The companies that came together to create Stats Perform have for years delivered insights directly to fans. This most often occurs through popular social media accounts. It of course addresses a short-form audience, and it’s been done in award-winning fashion.

Now we want to show what’s possible without character limits and platform restrictions. Today, we’re launching The Analyst here at TheAnalyst.com.

The questions we get from those familiar with Stats Perform are often about why we didn’t do this sooner and what we hope to accomplish.

The answer is we feel we have done this before and accomplished plenty, just not with this scale or ambition. For anything longer than a social media post, we settled for publishing on B2B sites that weren’t built for sports fans. OptaJoe is the best example of how we empowered our audience. Twitter was new in 2009. Thousands of followers turned into tens of thousands. Tens of thousands turned into hundreds of thousands. That’s now well over one million – for one sport of one country.

But when we want to go beyond that to do something a bit deeper, we’ve found few fans find written or recorded analysis on B2B sites. And social media evolves. Social media audiences age and transition. Social media audiences become new and young again on new and young platforms. We feel the best way to retain and grow the audience we’ve worked hard to build is to have a destination that’s all our own, off of which we can then promote our work on whichever social platforms endure or come next. Our audience in some ways already exists, but it happens to be scattered. With The Analyst, we’re hoping to bring it together in one place.

When STATS and Perform merged, a fan destination became feasible with the combined resources of the two companies. A substantial global football audience from the Perform side was met with a considerable U.S. sports advanced analytics group on the STATS side. When the pandemic hit in March 2020, sports stopped. We used that time to accelerate the idea. People from various parts of the business were brought together to create content teams. These people had multi-functional backgrounds spanning journalism, team performance, data analysis, data science, data viz, design, animation, and audio and video production. What they had in common was they had the desire to tell sports stories and own their work. In April, those teams started publishing on a B2B site. In September, a group was formed as The Analyst editorial team, and the process of creating a legitimate destination began. We hired zero people.

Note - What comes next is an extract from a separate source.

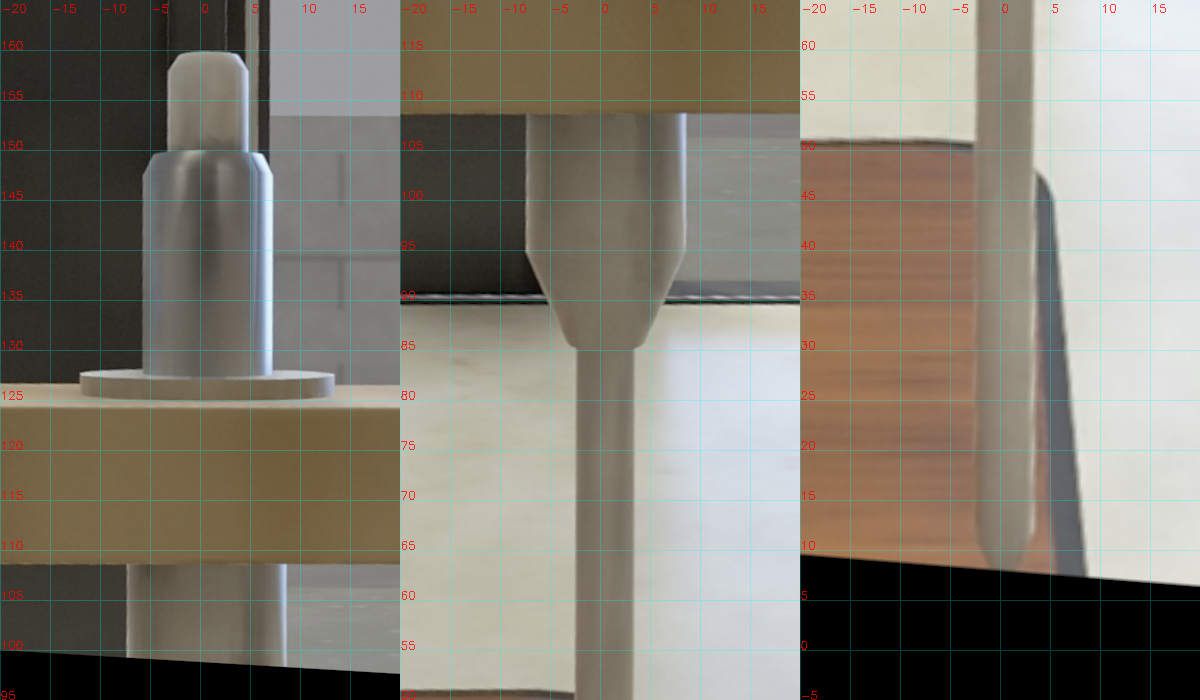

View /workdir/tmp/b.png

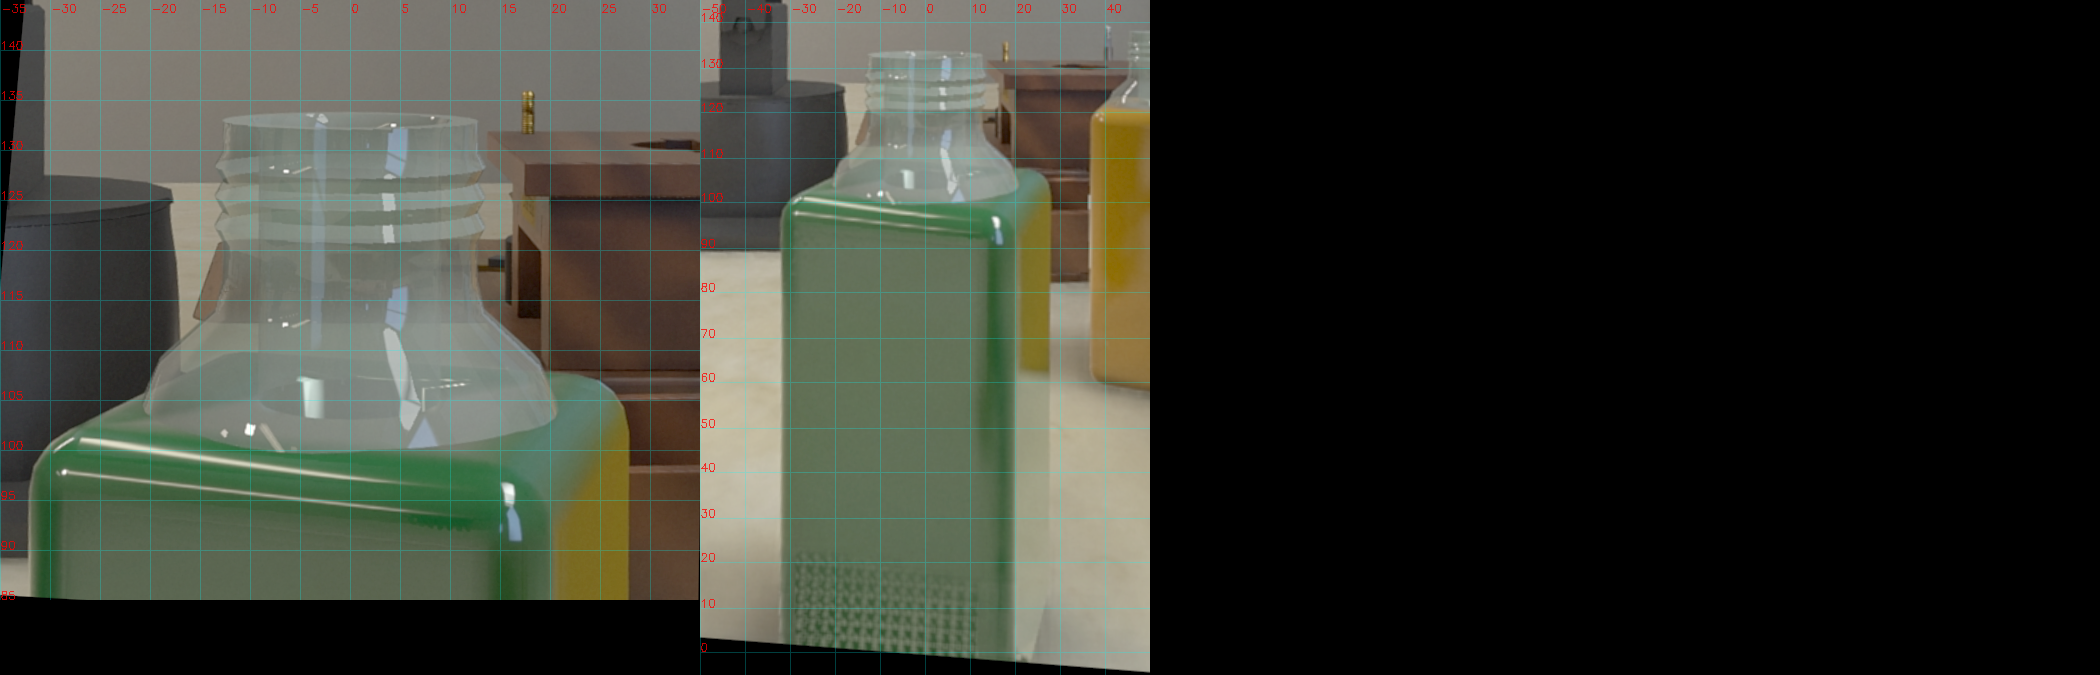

The data we gathered in those months about our data-led stories also pointed us toward this decision. If we were going to commit to creating this content, we were going to do it properly and give it a proper home. In the past, we were publishing content geared toward fans on sites that weren’t. The Analyst is built to suit fans and drive the sports industry forward the way we know best.

This is a big decision for a company that’s been built to do something different, but the data we have lends itself perfectly to that storytelling world, and, having a team of people who have worked with it for years, we figure we’re some of the best people to tell those stat-centric stories.

We’re not here to do something another outlet is doing. We don’t expect fans to visit The Analyst for daily stories on the health of Virgil van Dijk’s knee. We’re not staffed for that and others do it better than we would. We don’t expect you to come to The Analyst for fixture or schedule listings or traditional tables and standings. Don’t expect traditional news coverage from us. You’ll infrequently see us at games or press conferences.

Rather, we’re going to look at numbers and tell you how those numbers tell the secret story of sport. We’ll do that with the traditional written word. We’ll do it with podcasts and video. And we’ll do it through data visualizations. With varying levels of focus, we’ll craft stories about global football, American football, basketball, baseball, cricket, rugby, golf, hockey and – soon – tennis. Certain pieces will use traditional stats you may have grown up seeing in your newspaper. Others may rely on advanced or predictive data.

Whichever medium, whichever sport and whichever method of measurement, we would like that work to be compelling enough to attract those innovating in our industry but comprehensible enough for the average sports fan to share in group chats. The use of more data doesn’t need to be a lecture.

We will be transparent about what we choose to write about and not write about. We will be forthright about Stats Perform’s involvement as a parent company, but we will be managed by individuals whose responsibilities lie with The Analyst. We’ve built the team, the site and our editorial practices to act as a source of information that fills what we see as a gap in sports media. We are here to educate, inform and – much like the sports that draw our interest – entertain.

This is the first day the site is live – one year to the day from our first team meeting to explore the idea. Thanks for reading, and we hope you’ll visit again.